健康的な体重に達したら、健康的な食事と身体活動に頼って、長期にわたって体重を減らすのを手伝ってください。

体重を減らすことは簡単ではありません、そしてそれはコミットメントを必要とします。しかし、あなたが始める準備ができているなら、私たちはあなたが減量とより良い健康への道を歩むのを助けるためのステップバイステップのガイドを持っています。

適度な減量でさえ大きな利益を意味することができます
総体重の5〜10%のわずかな体重減少でも、血圧、血中コレステロール、血糖値の改善などの健康上の利点が得られる可能性があります。

たとえば、体重が200ポンドの場合、5%の減量は10ポンドに相当し、体重は190ポンドに減少します。この体重はまだ「太りすぎ」または「肥満」の範囲にある可能性がありますが、この適度な体重減少は、肥満に関連する慢性疾患の危険因子を減らすことができます。
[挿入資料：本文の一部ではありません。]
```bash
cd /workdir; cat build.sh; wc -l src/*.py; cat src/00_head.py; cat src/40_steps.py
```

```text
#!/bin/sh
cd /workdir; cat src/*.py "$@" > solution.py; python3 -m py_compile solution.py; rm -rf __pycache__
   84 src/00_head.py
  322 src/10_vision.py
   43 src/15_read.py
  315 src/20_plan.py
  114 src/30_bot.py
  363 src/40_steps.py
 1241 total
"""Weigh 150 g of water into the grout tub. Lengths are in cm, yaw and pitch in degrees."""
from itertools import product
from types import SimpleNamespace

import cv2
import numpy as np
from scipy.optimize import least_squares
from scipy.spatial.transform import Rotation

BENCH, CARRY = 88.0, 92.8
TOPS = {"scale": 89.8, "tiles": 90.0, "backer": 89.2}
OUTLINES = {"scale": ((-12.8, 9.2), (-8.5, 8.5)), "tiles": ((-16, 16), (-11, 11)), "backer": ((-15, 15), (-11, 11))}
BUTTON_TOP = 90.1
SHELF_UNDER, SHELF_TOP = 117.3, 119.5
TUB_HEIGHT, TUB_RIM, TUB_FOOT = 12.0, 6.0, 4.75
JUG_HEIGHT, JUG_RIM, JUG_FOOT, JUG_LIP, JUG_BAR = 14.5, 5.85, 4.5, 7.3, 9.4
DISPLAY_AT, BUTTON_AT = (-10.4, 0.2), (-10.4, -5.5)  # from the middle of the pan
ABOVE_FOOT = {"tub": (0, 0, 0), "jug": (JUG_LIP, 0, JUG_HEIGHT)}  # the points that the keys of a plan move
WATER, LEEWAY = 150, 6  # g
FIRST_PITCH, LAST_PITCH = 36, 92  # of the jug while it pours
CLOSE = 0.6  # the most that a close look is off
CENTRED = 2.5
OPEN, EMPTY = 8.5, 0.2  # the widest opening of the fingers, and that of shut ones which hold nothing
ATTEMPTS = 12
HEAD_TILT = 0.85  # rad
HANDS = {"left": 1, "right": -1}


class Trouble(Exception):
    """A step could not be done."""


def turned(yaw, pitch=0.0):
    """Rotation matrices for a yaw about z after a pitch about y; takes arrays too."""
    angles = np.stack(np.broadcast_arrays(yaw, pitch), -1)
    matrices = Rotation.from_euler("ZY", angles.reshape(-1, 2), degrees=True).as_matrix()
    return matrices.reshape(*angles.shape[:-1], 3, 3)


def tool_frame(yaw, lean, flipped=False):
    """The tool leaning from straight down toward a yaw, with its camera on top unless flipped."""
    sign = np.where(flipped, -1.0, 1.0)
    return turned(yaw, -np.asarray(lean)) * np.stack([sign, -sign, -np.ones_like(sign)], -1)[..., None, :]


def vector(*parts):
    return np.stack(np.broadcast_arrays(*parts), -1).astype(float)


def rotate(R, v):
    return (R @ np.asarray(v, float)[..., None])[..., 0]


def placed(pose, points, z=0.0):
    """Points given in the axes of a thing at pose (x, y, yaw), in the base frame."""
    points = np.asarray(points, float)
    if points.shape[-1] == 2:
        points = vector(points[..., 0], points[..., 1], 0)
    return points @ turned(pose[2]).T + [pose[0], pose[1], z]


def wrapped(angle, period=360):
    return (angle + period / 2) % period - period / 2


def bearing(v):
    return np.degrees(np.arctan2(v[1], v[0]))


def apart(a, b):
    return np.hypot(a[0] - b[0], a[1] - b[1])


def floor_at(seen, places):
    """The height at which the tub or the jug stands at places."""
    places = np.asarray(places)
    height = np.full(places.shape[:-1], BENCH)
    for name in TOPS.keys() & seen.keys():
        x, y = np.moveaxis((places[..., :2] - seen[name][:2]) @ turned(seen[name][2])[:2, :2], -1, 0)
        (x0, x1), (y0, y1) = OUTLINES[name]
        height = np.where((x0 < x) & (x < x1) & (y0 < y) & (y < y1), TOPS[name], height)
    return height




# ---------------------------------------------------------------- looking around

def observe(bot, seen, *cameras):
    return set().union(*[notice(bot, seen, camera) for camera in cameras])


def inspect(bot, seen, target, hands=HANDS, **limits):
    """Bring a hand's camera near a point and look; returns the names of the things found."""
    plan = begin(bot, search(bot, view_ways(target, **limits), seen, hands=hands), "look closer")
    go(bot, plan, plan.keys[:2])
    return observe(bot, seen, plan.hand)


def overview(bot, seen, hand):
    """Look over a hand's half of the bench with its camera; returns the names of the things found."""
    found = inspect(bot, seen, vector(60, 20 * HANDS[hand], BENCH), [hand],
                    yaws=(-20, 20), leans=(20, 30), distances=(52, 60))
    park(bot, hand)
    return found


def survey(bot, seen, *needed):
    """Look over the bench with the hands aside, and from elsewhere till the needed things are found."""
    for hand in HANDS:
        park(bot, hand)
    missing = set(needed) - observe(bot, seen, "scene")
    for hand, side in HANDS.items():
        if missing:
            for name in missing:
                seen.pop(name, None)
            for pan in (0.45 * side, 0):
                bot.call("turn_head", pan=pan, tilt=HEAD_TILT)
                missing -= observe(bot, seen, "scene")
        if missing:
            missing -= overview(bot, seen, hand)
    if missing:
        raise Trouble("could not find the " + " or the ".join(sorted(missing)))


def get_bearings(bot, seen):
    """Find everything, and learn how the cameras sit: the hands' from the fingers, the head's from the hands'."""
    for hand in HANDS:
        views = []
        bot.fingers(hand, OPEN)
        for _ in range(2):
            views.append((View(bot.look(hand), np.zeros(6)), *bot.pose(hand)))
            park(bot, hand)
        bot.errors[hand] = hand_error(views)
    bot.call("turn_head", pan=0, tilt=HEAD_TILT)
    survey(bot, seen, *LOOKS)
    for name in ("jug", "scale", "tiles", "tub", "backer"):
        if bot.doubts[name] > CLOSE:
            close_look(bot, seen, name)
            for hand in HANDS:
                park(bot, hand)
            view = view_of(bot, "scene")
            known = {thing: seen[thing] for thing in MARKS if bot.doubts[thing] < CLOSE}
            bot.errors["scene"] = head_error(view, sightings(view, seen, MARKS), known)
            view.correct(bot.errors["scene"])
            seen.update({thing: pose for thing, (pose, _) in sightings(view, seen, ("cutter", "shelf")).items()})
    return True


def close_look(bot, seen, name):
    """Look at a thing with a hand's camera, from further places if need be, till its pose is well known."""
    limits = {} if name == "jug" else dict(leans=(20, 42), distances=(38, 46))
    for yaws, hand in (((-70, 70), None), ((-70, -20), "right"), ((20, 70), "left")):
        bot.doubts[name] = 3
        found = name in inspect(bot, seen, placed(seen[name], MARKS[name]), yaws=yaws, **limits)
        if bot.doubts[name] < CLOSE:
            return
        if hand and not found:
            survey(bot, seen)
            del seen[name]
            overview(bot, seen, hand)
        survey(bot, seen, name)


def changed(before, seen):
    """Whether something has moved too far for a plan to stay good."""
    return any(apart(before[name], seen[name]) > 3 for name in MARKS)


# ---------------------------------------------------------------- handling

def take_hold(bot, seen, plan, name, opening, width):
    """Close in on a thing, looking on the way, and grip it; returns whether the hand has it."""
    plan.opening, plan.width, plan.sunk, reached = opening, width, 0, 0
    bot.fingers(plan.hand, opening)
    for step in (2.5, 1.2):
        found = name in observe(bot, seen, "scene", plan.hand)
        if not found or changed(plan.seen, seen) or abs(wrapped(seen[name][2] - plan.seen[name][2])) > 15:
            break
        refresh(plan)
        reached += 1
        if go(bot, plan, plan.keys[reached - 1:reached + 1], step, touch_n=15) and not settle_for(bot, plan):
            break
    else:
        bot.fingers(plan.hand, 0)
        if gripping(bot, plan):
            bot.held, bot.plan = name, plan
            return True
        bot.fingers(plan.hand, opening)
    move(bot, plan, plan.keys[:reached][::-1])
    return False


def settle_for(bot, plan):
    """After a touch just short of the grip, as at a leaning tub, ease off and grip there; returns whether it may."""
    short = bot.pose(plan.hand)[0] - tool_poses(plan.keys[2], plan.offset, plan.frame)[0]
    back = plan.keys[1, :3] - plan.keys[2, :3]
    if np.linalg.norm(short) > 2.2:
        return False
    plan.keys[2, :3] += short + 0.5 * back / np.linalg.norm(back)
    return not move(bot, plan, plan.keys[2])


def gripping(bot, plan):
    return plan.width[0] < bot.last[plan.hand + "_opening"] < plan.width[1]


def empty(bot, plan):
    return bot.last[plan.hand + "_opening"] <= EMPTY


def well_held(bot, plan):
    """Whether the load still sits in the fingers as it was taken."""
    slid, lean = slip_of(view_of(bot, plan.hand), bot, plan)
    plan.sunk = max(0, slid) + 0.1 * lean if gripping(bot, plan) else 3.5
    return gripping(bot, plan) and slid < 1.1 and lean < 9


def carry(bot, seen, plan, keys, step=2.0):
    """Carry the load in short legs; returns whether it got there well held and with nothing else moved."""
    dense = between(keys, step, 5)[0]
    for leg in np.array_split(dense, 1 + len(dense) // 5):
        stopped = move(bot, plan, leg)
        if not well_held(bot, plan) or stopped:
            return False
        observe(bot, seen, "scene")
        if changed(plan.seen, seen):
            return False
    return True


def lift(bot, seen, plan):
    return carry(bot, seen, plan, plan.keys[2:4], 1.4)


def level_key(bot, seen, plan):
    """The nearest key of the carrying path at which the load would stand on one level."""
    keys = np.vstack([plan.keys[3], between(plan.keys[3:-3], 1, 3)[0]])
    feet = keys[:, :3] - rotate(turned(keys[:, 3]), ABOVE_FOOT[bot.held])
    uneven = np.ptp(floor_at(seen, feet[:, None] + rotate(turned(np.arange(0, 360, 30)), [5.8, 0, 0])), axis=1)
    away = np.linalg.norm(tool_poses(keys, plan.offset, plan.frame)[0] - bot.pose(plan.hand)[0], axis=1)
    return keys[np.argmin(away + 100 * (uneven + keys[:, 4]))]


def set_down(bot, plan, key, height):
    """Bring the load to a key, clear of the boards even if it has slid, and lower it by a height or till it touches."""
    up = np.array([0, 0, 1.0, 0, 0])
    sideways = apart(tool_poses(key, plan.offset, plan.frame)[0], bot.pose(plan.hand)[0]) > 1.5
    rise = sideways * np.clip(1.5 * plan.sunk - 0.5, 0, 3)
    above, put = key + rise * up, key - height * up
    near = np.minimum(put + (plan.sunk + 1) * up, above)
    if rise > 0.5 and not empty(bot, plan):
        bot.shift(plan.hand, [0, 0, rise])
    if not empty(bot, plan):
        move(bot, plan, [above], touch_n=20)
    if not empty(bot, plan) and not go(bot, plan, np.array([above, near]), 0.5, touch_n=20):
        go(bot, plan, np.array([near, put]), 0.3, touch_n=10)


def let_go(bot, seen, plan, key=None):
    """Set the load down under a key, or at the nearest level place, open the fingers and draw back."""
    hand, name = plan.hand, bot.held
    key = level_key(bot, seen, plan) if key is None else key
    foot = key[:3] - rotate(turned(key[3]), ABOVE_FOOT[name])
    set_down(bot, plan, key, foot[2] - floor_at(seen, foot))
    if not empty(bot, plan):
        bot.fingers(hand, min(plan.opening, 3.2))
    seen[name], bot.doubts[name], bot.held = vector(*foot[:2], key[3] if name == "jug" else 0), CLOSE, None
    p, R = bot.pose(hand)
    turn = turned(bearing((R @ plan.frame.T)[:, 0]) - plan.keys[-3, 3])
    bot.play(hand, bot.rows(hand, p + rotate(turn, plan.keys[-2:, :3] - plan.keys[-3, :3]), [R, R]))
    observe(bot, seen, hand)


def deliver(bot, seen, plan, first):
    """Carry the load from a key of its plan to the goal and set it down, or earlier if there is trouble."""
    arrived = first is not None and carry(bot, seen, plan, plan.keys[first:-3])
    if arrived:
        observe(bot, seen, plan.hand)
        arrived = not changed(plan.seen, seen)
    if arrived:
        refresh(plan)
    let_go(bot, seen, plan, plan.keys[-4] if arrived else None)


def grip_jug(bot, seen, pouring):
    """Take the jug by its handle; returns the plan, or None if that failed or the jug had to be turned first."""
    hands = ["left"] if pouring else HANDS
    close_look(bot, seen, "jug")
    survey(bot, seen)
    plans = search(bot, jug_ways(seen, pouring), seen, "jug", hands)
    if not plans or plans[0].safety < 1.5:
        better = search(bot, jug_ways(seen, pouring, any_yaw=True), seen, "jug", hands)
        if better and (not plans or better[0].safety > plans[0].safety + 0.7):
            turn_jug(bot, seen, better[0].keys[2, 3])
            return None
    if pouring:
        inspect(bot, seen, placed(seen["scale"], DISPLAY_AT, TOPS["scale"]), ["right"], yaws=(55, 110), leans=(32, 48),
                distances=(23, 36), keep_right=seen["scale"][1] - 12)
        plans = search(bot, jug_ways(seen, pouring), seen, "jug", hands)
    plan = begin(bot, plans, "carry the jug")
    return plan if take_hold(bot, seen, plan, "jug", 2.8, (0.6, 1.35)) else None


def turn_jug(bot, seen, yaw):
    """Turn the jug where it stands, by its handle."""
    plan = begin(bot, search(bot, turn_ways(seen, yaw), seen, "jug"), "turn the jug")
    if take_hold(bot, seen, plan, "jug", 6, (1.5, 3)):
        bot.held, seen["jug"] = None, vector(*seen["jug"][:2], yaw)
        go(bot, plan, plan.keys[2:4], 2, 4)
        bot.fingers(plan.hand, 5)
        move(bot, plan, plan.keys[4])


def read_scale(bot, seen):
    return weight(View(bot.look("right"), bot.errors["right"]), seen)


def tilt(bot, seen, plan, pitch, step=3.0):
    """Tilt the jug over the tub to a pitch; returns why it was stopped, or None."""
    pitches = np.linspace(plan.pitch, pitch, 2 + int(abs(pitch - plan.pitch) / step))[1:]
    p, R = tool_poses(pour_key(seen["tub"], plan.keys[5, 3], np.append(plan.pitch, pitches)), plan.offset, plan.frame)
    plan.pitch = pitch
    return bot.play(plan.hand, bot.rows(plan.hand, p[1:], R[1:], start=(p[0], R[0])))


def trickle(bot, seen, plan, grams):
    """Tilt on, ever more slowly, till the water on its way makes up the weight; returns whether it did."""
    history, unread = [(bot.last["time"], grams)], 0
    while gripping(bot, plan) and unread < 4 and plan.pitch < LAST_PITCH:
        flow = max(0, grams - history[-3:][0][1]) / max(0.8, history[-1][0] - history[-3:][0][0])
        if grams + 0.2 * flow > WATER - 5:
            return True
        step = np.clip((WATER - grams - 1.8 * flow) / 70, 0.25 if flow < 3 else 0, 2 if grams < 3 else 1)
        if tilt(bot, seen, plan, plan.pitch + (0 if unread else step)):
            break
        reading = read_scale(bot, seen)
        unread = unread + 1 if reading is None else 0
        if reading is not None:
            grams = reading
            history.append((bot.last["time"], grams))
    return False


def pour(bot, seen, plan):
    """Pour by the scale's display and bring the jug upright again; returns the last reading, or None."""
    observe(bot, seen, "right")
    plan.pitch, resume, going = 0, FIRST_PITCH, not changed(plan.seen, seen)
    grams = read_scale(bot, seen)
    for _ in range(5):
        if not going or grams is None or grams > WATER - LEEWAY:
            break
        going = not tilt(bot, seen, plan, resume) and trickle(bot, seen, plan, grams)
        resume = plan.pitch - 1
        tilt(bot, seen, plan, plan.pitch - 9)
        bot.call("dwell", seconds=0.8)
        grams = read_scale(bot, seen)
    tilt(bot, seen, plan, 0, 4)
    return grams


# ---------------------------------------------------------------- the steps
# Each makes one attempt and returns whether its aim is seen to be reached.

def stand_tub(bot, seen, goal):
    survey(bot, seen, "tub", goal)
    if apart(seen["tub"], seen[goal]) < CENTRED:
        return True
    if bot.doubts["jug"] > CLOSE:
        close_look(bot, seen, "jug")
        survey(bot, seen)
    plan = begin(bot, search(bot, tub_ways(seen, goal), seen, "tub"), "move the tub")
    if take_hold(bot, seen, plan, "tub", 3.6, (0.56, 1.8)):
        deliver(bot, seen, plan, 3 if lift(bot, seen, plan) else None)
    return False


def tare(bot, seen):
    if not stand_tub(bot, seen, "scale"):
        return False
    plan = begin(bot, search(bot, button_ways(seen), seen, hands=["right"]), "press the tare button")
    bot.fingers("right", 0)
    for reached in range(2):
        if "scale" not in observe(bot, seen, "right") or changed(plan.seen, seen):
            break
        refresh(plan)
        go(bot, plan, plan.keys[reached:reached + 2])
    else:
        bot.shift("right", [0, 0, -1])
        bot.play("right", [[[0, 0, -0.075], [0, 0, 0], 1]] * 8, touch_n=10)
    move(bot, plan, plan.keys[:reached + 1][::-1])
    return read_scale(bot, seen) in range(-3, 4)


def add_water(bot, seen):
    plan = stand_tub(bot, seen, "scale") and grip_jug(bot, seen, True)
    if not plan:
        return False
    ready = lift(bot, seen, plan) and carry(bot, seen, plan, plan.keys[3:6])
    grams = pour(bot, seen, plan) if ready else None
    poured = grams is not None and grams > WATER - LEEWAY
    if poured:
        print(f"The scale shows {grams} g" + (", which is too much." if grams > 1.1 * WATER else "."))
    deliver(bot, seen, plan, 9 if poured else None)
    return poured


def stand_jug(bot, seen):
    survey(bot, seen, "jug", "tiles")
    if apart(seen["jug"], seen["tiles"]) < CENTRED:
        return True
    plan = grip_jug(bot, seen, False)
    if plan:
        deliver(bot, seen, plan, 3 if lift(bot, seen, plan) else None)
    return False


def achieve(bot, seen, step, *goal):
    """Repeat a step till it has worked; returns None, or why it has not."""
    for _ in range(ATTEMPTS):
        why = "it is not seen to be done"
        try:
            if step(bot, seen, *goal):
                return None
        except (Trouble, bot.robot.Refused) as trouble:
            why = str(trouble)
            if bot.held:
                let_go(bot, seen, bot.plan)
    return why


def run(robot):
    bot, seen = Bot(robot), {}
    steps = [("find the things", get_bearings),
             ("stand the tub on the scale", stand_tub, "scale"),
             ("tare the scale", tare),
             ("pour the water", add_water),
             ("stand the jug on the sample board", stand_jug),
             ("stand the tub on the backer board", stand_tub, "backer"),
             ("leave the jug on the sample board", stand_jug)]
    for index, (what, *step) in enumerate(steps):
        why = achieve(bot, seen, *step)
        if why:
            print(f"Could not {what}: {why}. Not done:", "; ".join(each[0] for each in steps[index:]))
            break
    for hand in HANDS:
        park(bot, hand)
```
したがって、全体的な目標が大きいように見えても、それを単なる最終目的地ではなく、旅と見なしてください。あなたはあなたがより健康的なライフスタイルを送るのを助けるであろう新しい食事と身体活動の習慣を学びます。これらの習慣はあなたが時間をかけてあなたの体重減少を維持するのを助けるかもしれません。

 

 

 高度の肥満者が多いアメリカですからおおざっぱに書かれていますが、同じように日本人が減量していくのは賛成できません。しかし実際の減量方法など載っていますので興味のある方は、C D C のホームページを見てみてください。

https://www.cdc.gov/healthyweight/losing_weight/index.html/

 

今日ご紹介したのは日本人の日本人が調査対象の研究です。ですから我々の実情に合っている結果だと思います。

 意図的な減量と自然に減量したのでは意味合いが違うようですので、これに関する研究を今後探してみます。(今回検索してみましたがいい研究が見つかりませんでした。)

 

 最後までお付き合いいただきまして、誠にありがとうございました。